Rôtisserie Georgette Restaurant Review

: The architecture of the building in which Rôtisserie Georgette is housed sets the tone of the meal to come: elegant. The door of the restaurant complements it: casual. And that is exactly the way founder-owner Georgette Farkas wants it. A New York native, she started her culinary career at 16, then went on to a hospitality school in Switzerland, followed by extensive stages in France. Back in New York, Farkas was Daniel Boulud’s in-house marketing and PR person for many years. Now that she is flying on her own, she deliberately chose a simple concept after all the years of haute gastronomy: a rôtisserie. The ladies who lunch and the men who dine in sport coats sit on caramel-colored leather banquettes in a high-ceilinged room bedecked with Portuguese tiles and antique mirrors, preceded by a bar where the beautiful wood floor is worth a glance. We like the story of these azulejos (tiles): her father bought them in Portugal in the 60s and they had been in storage until Georgette told her mother she was going to buy Portuguese tiles for her restaurant. She got lucky, as Mr. Farkas had purchased tiles with butchery scenes and not ones with fishery or gardens. The kitchen is run by executive chef Chad Brauze, former sous chef at Daniel, who you can see operating the actual rôtisserie in the open kitchen, nicely decorated with modern royal blue tiles on the walls. You may start with the “Salade G” composed of mesclun, frisée, Asian pear, walnuts, lardons and blue cheese. But we highly recommend the “Farro Printanière,” a farro, squash, mushrooms, arugula, tomato, pine nuts and Parmesan salad served warm --- it’s a great dish for vegetarians as it can be sized as a main course.

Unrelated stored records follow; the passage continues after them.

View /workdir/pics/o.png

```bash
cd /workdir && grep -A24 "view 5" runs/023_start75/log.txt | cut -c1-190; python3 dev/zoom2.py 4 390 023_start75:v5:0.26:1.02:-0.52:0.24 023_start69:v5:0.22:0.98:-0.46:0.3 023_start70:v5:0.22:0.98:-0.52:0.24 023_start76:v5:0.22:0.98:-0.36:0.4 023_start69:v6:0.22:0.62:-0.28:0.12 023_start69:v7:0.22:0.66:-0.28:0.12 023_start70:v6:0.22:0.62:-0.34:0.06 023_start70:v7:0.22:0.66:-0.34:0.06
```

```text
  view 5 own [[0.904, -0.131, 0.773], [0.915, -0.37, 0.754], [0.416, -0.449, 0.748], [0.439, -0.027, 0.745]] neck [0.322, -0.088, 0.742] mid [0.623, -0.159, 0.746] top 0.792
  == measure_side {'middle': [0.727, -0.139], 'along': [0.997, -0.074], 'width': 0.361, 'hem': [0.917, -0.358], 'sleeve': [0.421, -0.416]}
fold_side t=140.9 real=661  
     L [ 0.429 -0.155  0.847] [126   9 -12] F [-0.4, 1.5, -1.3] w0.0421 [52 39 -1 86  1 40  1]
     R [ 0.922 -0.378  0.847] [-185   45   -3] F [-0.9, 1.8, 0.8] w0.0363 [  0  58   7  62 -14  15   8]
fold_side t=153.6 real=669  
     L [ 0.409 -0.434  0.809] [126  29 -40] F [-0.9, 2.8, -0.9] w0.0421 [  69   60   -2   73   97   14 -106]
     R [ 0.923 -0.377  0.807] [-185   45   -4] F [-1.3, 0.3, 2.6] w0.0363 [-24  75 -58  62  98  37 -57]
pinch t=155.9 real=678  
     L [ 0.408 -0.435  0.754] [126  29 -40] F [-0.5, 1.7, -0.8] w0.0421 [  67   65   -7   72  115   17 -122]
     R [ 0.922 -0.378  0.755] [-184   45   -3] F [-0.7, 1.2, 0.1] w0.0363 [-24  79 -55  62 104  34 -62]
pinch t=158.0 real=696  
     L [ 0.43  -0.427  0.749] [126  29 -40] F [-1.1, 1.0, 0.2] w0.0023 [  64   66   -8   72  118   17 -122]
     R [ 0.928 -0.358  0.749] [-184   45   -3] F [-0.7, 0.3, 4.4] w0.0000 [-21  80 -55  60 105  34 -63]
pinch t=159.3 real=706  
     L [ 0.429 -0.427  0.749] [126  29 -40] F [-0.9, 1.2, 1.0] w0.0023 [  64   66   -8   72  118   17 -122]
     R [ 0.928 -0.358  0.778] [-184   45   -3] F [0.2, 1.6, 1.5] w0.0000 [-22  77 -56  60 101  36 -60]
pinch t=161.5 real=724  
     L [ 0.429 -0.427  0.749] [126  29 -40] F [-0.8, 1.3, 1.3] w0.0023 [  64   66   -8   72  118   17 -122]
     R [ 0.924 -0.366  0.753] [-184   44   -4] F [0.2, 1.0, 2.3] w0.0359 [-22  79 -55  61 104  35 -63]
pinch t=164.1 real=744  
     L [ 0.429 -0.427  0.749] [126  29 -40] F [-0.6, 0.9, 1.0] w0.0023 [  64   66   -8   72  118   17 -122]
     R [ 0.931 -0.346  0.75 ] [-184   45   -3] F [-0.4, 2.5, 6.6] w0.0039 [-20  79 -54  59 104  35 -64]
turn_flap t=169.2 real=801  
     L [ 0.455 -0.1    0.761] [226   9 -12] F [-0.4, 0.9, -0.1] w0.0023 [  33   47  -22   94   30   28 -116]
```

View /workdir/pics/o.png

Charcuterie is “maison,” meaning house-made, and encompasses duck rillettes, wild boar pâté or foie gras terrine. From the rôtisserie, expect, of course, roasted chicken (half or a whole bird for two), baby-back ribs, guinea hen or an orange-cranberry-glazed duck. And if you order 72-hours ahead for a group of six to eight gourmands, you can have suckling pig, rabbit or a leg of lamb. In the side dishes category the “Rôtisserie Potatoes” are a must. Finish with the rich chocolate soufflé and its vanilla ice cream or the refreshing grapefruit sabayon. The wine list, while pricey, is a good one and heavy on Gallic varieties. Service is professional, and we like the blue shirts and brown leather aprons worn by the staff.